Mortgage blog: What to do to get a mortgage if you’re self-employed

Posted 27 August 2014

Self-employment at the UK has reached its highest level since records began with 15% of the workforce now working from themselves, up from just 8.7% in 1975.

New figures from the Office for National Statistics have revealed that there are 4.6m people working for themselves in the UK, the highest level since records began nearly forty years ago. And, of the 1.1m increase in the total number of workers in the UK between the first quarter of 2008 and the second quarter of 2014, 732,000 (just over two-thirds) were self-employed.

While being your own boss offers many benefits, in recent years it has been harder to get a mortgage if you work for yourself.

Speak to lenders or a broker and get an agreement in principle

Over the last few years it has become harder to get a mortgage. And, if you're self-employed, you may find it particularly challenging compared to the pre-credit crunch days.

In the past, many self-employed people used ‘self-certification' mortgages to borrow the money they needed to buy a home. However, changes to affordability and underwriting rules this year have seen self-cert deals disappear and lenders will now want to see proof of your income and check that you can afford your repayments.
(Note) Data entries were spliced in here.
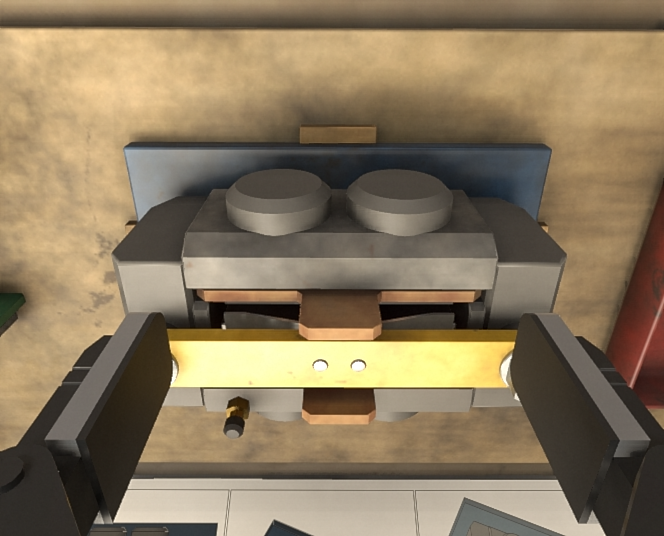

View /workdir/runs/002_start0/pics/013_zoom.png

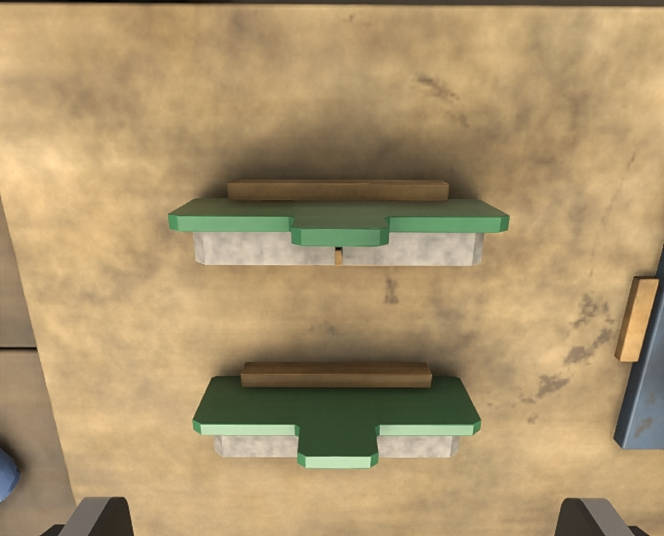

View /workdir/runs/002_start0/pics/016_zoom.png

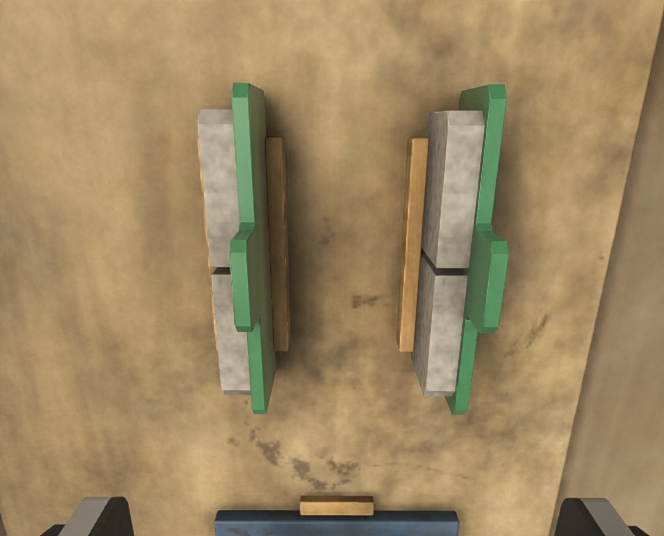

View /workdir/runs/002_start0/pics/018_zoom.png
Keith Osborne, editor of Whathouse.co.uk, says: "Before you start looking for a new home it can pay to speak to a lender or broker to establish what you can borrow. Underwriting rules vary between lenders and some banks and building societies are more comfortable with lending to self-employed applicants than others.

"You will also be able to establish exactly what paperwork and documents a lender will need in order to agree your mortgage. This gives you time to accumulate the bank statements and accounts that you will need to provide to a lender," he adds.

More advice on your self-employed mortgage application

Since the mortgage rules changed earlier this year, most lenders now need to see proof of your income for the last three years.

When you speak to a lender it helps if you take as much evidence of your earnings as you can. This may include accounts from the previous tax year plus forecasts and estimates for the current tax year. If you can provide lots of evidence of your earnings it will increase your chances of getting the loan that you need.

Bear in mind that a lender may not use the most recent year's earnings as a basis for your mortgage. Some will take an average of the last three years and this could mean that your loan limit may be lower than you expect.

If you have recently become self-employed then you may also face a challenge. If you have been working for yourself for less than 18-24 months then you may have to wait until you have a longer track record of earnings before a lender will even consider your application.